Archiv - Sitzung des Parlaments in Teheran am 27.11.2011

Das Parlament hat kein Mitspracherecht in der Außenpolitik, spielt aber eine wichtige Rolle in der Wirtschaftspolitik des Landes. Es muss dem Kabinett zustimmen und kann einzelne Minister zur Befragung vorladen und gegebenenfalls sogar absetzen. Fünf Parlamentssitze sind für religiöse Minderheiten reserviert. In Iran gibt es zwar Parteien, die aber mehr als politische Fraktionen und Gruppierungen agieren. Besonders hochrangige Politiker behaupten immer, dass sie überparteilich sind. Der Iran-Expertin Zamirirad Azadeh der Stiftung Wissenschaft und Politik zufolge gibt es mit den Moderaten und Konservativen zwei große Gruppen, die weiter unterteilt werden können. Zu den Moderaten gehörten demnach Reformer und Pragmatisten, zu den Konservativen die Hardliner und die sogenannten Prinzipalisten. Seit drei Legislaturperioden wurde das Parlament von den Konservativen dominiert.

Auswahl der Kandidaten

Die Auswahl der Kandidaten trifft der sogenannte Wächterrat. Er prüft, ob die Bewerber die Prinzipien des Islam und der iranischen Revolution sowie die "Grundlagen der Verfassung" unterstützen. Als Kandidaten für die Parlamentswahl hatten sich mehr als 12.000 Personen beworben. Davon wurden nur rund 6.200 zugelassen. Von der Wahl ausgeschlossen wurden vor allem moderate Bewerber. Insgesamt werden 290 Sitze im Parlament vergeben. Außerdem wird der sogenannte Expertenrat neu zusammengesetzt.

Der Präsident

Der Präsident wird alle vier Jahre unabhängig vom Parlament durch das Volk gewählt. Seit 2013 ist der Moderate Hassan Rohani Präsident des Landes. Er folgte auf Mahmud Ahmadinedschad. De facto ist aber nicht der Präsident das höchste Staatsoberhaupt des Landes, sondern der oberste religiöse Führer, auch genannt "Revolutionsführer". Von 1979 bis 1989 agierte Revolutionsführer Großajatollah Chomeini in dieser Funktion. Nach seinem Tod 1989 folgte Ajatollah Ali Chamenei.

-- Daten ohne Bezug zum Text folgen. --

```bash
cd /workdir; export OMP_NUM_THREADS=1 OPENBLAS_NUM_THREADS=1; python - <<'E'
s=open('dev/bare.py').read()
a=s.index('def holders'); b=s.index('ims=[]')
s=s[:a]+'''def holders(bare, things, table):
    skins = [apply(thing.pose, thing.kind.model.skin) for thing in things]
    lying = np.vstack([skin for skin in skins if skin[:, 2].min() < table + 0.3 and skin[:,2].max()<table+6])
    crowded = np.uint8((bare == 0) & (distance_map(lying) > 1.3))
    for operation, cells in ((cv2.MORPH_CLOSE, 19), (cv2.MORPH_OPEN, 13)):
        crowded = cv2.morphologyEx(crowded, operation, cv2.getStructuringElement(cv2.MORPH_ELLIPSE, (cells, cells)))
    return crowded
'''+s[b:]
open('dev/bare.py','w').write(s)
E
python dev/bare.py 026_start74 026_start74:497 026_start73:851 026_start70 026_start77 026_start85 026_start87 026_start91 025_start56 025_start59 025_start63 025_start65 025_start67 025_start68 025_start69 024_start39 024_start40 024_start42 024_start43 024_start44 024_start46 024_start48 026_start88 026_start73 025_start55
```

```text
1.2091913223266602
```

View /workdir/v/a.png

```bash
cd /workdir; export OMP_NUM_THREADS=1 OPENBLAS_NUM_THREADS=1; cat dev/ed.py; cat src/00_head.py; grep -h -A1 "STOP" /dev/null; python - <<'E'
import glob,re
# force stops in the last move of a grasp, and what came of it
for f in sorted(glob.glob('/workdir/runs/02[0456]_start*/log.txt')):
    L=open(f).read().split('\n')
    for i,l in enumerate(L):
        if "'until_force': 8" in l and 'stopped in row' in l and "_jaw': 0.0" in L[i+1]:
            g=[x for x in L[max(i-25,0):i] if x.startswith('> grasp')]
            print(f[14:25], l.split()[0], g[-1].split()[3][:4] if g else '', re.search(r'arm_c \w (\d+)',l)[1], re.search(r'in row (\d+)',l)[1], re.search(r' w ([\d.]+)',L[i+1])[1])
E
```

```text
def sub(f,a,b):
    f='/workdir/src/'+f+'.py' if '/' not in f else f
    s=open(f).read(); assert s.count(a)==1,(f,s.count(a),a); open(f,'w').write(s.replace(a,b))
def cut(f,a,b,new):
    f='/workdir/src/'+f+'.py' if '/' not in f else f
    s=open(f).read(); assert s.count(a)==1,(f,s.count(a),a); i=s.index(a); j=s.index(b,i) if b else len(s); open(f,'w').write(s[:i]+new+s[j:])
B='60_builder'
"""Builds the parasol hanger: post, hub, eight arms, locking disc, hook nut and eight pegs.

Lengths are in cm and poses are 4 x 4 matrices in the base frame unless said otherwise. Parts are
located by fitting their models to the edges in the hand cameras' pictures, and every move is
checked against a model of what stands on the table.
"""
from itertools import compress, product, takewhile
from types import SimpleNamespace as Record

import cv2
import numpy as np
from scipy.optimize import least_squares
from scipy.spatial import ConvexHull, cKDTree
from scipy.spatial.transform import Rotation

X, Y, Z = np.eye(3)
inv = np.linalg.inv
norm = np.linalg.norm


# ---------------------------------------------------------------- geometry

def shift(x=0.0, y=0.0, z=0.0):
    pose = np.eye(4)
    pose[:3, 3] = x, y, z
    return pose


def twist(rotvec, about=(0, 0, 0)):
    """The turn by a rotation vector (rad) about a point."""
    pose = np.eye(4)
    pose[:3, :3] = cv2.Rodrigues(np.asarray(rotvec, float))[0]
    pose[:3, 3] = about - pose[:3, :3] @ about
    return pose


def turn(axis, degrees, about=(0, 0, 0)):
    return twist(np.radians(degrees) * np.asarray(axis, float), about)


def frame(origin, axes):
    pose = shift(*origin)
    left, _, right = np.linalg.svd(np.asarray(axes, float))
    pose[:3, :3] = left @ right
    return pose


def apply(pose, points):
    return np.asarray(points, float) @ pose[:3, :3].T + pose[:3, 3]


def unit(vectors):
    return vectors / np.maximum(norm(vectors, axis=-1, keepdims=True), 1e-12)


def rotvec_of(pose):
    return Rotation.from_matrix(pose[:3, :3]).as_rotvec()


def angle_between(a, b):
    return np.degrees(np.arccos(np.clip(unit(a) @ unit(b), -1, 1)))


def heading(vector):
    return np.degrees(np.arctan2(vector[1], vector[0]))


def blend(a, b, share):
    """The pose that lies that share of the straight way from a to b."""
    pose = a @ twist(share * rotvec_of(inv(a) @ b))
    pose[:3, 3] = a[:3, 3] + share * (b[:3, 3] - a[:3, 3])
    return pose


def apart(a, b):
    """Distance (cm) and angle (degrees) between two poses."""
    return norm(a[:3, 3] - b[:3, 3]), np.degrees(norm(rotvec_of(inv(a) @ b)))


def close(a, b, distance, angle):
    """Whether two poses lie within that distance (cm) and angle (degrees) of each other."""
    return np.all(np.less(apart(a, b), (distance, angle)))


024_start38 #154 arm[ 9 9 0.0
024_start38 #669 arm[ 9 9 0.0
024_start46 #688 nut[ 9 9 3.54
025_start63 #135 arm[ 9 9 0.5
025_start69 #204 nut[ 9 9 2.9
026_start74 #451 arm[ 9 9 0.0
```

Der Expertenrat und der Wächterrat

Der Expertenrat ist ein Gremium von derzeit 86 - und demnächst 88 - Klerikern, das den Revolutionsführer ernennt und dessen Arbeit kontrolliert. Da die Mitglieder des Expertenrats demokratisch gewählt werden, ist laut Verfassung auch die Ernennung des Führers Teil eines demokratischen Prozesses.

Der Wächterrat ist ein konstitutionelles Kontrollgremium mit zwölf Mitgliedern. Sechs davon sind vom Führer ernannte Kleriker, sechs vom Parlament gewählte Juristen. Jedes Gesetz muss von diesem Rat bestätigt werden. Außerdem entscheidet der Rat über die ideologische Qualifikation der Kandidaten für die Präsidentschafts-, Parlaments- und Expertenrat-Wahlen.